Джон отложил книгу в сторону, плавным движением оттолкнулся от подлокотников и встал.
— Я много упустил гораздо более важного, когда шпионил, — ответил он, пристально рассматривая меня напряженным взглядом. На лице застыло мучительное ожидание. Я вдруг поняла, что он от меня ждет.
— Ты мне сказал, чтобы я произнесла те слова наверху, — двинулась я к Джону, на ходу расстегивая ветровку, — я и говорю. Я люблю тебя, мой шпион. Сильно-сильно. Прости, что так долго шла…
Глаза Джона ярко вспыхнули. Я почти прыгнула ему в руки, беспорядочно целуя и обнимая.
— И ты меня прости, что вломился к тебе в квартиру. А что бы соседи ничего не заподозрили, выходил только ночью, а днем спал, — тихо произнес он в волосы.
— А откуда ты узнал адрес? — прошептала я, подтянув Джона к дивану, усаживаясь к нему на колени.
— Я же шпион, — улыбнулся он, — твоя сумочка с документами всегда была в моем распоряжении.
Я стала целовать его уже более целеустремленно, сильно, яростно. Добиваясь неистового отклика, вынуждая стонать, рычать, стягивать одежду, крепко сжимая в объятьях. Чтобы все грустные мысли вылетели из головы, чтобы между нами остались только бешеная страсть и головокружительный экстаз.
Мы лежали на диване, спаянные в одно целое и тяжело дышали.

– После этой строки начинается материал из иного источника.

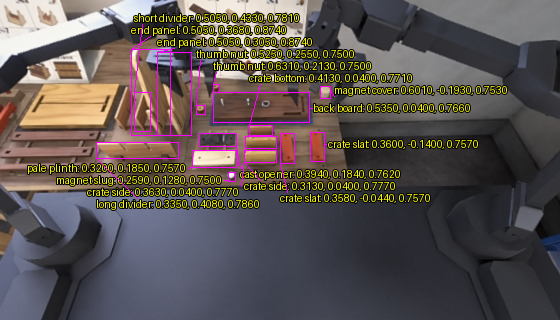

— Вот видишь, Наташ, мы связаны, — произнес Джон тихим голосом, — ты чувствуешь меня, я чувствую тебя. Ты была счастлива с родителями, я чувствовал это, и не хотел тревожить. Но когда без тебя стало совсем невмоготу, я позвал, и ты через день прилетела.
Я вспомнила свой сон. Его грустное «Где ты?»
— Нужно было позвать раньше, — пробормотала я, целуя Джона в подбородок, — я после всех этих событий, подъема наверх, двухдневных допросов, навалившихся новостей ничего не соображала. Пришла в себя только у родителей и то, не совсем.
— А меня держали в допросной почти неделю, — я удивленно уставилась ему в лицо, — на меня показали все, как на главного, — Джон хмыкнул, — пока объяснял, кто я, откуда взялся, еще и с иностранным именем…
Я опять начала его целовать, не способная вникать ни во что серьезное.
— А где находится твой коттедж? — с улыбкой промурлыкала я, — страшно хочу научиться ловить рыбу и солить огурцы. Да и комары, наверное, нас заждались.
— Коттедж рядом с Казанью, в поселке Васильево, — ответил задумчиво Джон, — и мы обязательно туда съездим. Но… — он немного помолчал, — мне предложили должность преподавателя в МГИМО, — Джон рассеянно играл моим локоном, накручивал на палец, проводил по губам, щеке, скулам.
— Это же замечательно! — Воскликнула я радостно, — такая интересная работа.
— Не знаю, я еще не дал ответа, — он пристально посмотрел мне в глаза, — после всех этих событий… Я хочу спокойной тихой жизни. Жить с любимой женщиной в своем доме, растить детей, ловить рыбу… Ни о чем глобальном не думать.
Я поднялась на локтях и заглянула ему в глаза.
— Ты все сможешь. И все успеешь. И ловить рыбу, и вырастить детей, и выучить не одну сотню студентов. Я в тебя верю, — и прижалась губами к губам, — впереди длинная прекрасная жизнь.